Don't just memorize the sequence of events. Know why each stage exists, what molecular players are involved, and how errors at each step would affect the final protein product. When you understand the logic behind transcription, RNA processing, and translation, you can reason through any question—even ones featuring unfamiliar scenarios.
The first major phase converts the stable DNA archive into a portable RNA message. This is where genetic information leaves the nucleus and becomes accessible for protein production.
Before mRNA can leave the nucleus, it must be modified for stability, export, and accurate reading. These modifications distinguish eukaryotic gene expression from prokaryotic.
Compare: 5' cap vs. poly-A tail—both protect mRNA from exonucleases, but the cap functions primarily in translation initiation while the tail regulates mRNA lifespan. If an FRQ asks about mRNA stability, mention both modifications.
Translation occurs at the ribosome and involves three distinct phases. Each phase requires specific factors, energy input, and precise molecular recognition between codons and anticodons.
Compare: Initiation vs. elongation energy requirements—both consume GTP, but initiation uses it for complex assembly while elongation uses it for tRNA delivery and translocation. Understanding energy coupling here helps explain why translation is metabolically expensive.

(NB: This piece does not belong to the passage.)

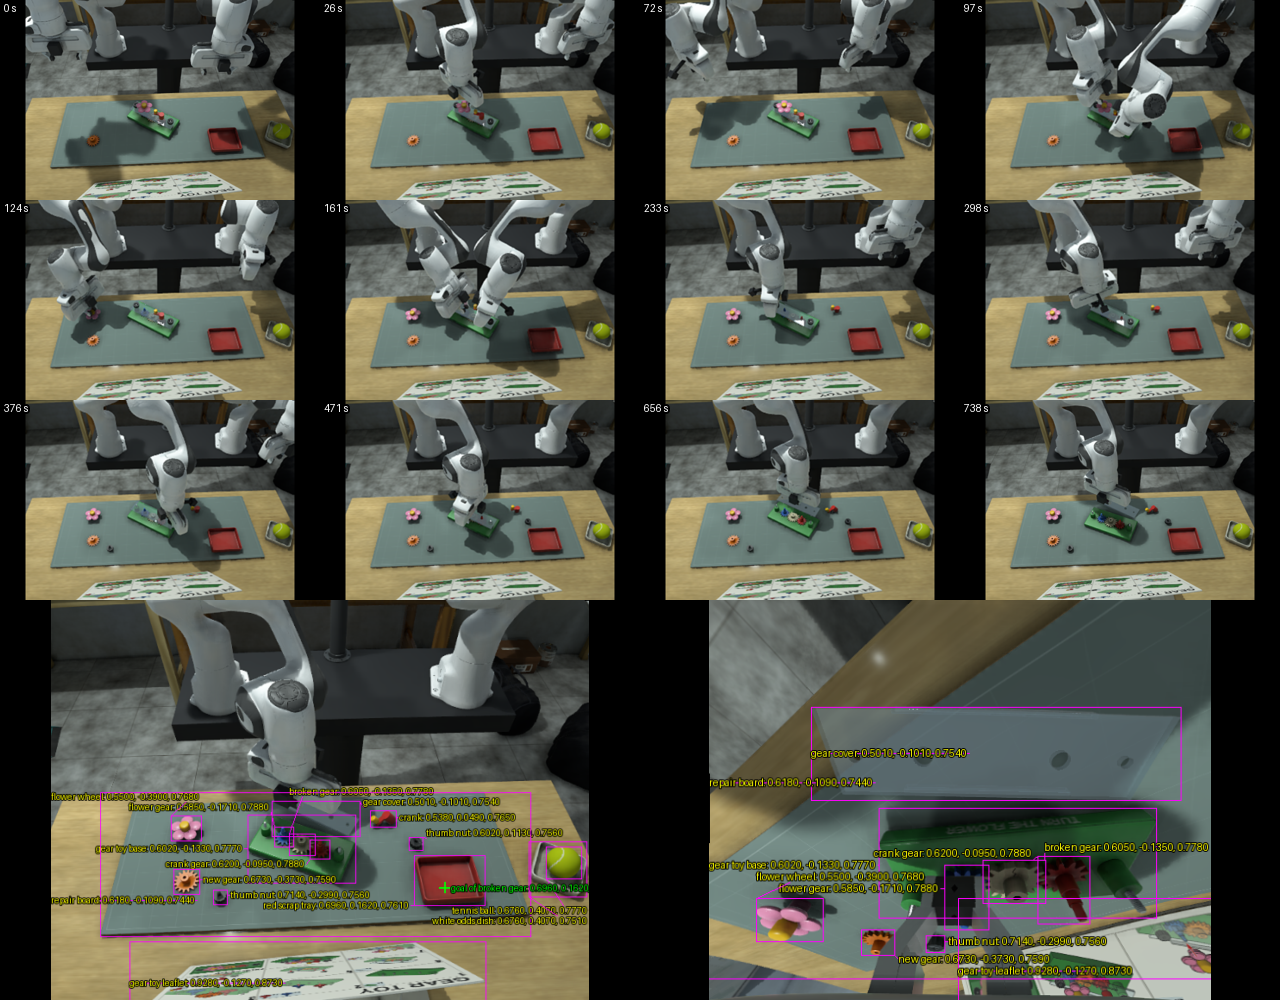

A polypeptide chain isn't necessarily a functional protein. Post-translational modifications fine-tune activity, direct localization, and enable regulation.
Compare: Phosphorylation vs. ubiquitination—both are reversible modifications, but phosphorylation typically modulates activity while ubiquitination often marks proteins for destruction. Both are critical for cellular signaling cascades.
| Concept | Best Examples |
|---|---|
| Information transfer (DNA→RNA) | Transcription, RNA polymerase activity |
| mRNA stability mechanisms | 5' cap, poly-A tail |
| Codon recognition | Initiation (AUG/Met), elongation (codon-anticodon pairing) |
| Energy requirements | GTP in initiation, elongation, termination |
| Catalytic RNA (ribozyme) | Peptidyl transferase in elongation |
| Reversible protein regulation | Phosphorylation, ubiquitination |
| Protein targeting/localization | Glycosylation, signal sequences |
| Quality control | Splicing, ubiquitin-proteasome pathway |
Which two stages of protein synthesis require GTP hydrolysis, and what specific processes does the energy power in each case?
Compare and contrast the functions of the 5' cap and poly-A tail—how do both contribute to successful gene expression?
If a mutation prevented spliceosome function, what would happen to the mRNA and the resulting protein?
A ribosome reaches a UAG codon. Explain why no tRNA binds and describe the molecular events that follow.
How do phosphorylation and ubiquitination differ in their typical effects on protein function? Give a scenario where each would be biologically important.